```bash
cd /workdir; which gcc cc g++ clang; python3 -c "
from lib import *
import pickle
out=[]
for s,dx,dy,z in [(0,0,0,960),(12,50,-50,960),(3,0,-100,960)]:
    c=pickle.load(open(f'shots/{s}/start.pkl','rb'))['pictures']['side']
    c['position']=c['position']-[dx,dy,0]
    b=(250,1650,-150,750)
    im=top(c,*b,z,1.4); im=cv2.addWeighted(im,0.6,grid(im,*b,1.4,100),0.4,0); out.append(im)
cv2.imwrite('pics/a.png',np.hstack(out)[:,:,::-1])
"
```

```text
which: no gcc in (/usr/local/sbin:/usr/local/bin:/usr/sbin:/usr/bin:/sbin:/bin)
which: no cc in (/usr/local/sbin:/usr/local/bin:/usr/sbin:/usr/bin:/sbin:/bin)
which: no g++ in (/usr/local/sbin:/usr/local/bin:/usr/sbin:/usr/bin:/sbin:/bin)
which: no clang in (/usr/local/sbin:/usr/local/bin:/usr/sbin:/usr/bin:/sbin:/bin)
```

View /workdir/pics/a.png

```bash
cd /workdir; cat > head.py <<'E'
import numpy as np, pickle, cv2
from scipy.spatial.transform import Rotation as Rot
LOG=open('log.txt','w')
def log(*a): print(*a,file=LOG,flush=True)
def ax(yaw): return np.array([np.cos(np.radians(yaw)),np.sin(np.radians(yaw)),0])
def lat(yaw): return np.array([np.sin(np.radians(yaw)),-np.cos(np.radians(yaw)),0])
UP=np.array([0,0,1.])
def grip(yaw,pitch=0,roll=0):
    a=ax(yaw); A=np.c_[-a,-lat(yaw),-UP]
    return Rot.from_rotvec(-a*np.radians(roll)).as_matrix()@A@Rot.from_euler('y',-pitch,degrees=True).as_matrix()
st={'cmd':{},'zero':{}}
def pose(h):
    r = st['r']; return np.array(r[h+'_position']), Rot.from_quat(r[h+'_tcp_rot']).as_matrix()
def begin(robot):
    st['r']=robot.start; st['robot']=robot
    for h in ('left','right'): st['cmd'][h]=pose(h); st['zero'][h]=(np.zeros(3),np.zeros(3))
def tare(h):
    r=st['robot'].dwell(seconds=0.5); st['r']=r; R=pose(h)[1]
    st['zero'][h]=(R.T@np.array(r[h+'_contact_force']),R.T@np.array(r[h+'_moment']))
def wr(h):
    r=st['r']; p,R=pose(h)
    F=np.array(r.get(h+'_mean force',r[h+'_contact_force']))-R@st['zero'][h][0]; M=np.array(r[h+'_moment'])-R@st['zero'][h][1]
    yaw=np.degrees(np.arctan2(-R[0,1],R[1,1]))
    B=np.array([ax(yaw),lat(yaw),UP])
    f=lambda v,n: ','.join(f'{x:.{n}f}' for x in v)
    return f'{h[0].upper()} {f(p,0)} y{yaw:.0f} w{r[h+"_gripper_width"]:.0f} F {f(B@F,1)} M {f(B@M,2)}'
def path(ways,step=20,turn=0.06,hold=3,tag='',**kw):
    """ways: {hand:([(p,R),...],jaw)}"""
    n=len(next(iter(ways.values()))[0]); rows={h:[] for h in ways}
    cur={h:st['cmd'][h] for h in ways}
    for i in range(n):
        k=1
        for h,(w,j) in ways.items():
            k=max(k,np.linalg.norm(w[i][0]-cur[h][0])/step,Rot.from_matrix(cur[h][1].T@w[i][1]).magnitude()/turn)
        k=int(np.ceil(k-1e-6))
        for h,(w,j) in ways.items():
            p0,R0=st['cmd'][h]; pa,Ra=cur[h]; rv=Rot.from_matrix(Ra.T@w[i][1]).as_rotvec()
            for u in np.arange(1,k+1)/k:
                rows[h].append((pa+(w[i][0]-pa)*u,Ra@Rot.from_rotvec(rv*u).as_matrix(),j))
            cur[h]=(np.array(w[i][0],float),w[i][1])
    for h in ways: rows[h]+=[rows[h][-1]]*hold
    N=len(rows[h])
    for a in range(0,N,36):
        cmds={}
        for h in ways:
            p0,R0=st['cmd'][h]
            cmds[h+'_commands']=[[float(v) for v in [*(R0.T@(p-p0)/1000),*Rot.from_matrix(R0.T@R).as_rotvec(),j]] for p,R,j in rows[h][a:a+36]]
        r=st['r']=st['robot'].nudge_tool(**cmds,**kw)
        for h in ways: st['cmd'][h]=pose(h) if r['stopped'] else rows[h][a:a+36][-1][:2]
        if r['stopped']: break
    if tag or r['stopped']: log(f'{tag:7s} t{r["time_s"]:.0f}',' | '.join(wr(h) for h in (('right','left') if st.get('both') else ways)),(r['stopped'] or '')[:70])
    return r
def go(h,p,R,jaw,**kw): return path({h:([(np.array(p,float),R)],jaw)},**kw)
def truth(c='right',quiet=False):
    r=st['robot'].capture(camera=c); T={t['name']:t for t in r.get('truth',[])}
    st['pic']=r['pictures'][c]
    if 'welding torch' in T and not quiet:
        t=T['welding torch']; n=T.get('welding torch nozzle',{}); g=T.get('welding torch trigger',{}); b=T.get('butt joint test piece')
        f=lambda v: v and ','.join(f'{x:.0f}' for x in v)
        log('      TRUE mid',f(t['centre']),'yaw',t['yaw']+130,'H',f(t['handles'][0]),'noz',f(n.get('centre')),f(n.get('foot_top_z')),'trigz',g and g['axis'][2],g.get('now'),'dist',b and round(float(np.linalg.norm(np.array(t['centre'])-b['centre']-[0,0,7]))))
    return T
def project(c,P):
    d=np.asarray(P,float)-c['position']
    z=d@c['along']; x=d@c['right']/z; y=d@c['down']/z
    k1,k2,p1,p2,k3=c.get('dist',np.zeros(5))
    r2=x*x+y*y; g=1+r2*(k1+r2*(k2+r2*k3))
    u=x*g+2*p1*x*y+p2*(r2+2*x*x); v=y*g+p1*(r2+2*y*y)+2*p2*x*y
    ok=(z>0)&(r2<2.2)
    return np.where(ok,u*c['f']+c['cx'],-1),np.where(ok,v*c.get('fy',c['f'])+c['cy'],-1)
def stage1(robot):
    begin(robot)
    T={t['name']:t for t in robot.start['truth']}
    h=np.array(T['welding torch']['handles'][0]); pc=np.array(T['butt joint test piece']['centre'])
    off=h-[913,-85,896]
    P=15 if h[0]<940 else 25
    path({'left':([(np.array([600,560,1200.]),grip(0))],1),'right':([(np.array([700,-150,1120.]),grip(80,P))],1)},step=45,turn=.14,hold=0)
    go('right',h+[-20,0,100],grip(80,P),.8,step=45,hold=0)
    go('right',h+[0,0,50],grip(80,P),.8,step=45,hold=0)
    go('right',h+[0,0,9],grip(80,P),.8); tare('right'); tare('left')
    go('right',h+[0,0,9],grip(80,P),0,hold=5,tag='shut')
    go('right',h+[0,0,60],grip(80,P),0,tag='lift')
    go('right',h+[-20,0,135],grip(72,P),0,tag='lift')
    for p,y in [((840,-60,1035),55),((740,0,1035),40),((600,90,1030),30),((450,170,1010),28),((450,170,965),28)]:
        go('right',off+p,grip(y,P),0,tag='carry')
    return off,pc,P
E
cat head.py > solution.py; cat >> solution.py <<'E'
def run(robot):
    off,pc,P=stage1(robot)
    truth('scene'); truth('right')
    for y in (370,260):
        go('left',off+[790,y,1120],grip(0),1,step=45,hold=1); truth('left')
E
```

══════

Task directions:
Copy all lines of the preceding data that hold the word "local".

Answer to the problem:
which: no gcc in (/usr/local/sbin:/usr/local/bin:/usr/sbin:/usr/bin:/sbin:/bin)
which: no cc in (/usr/local/sbin:/usr/local/bin:/usr/sbin:/usr/bin:/sbin:/bin)
which: no g++ in (/usr/local/sbin:/usr/local/bin:/usr/sbin:/usr/bin:/sbin:/bin)
which: no clang in (/usr/local/sbin:/usr/local/bin:/usr/sbin:/usr/bin:/sbin:/bin)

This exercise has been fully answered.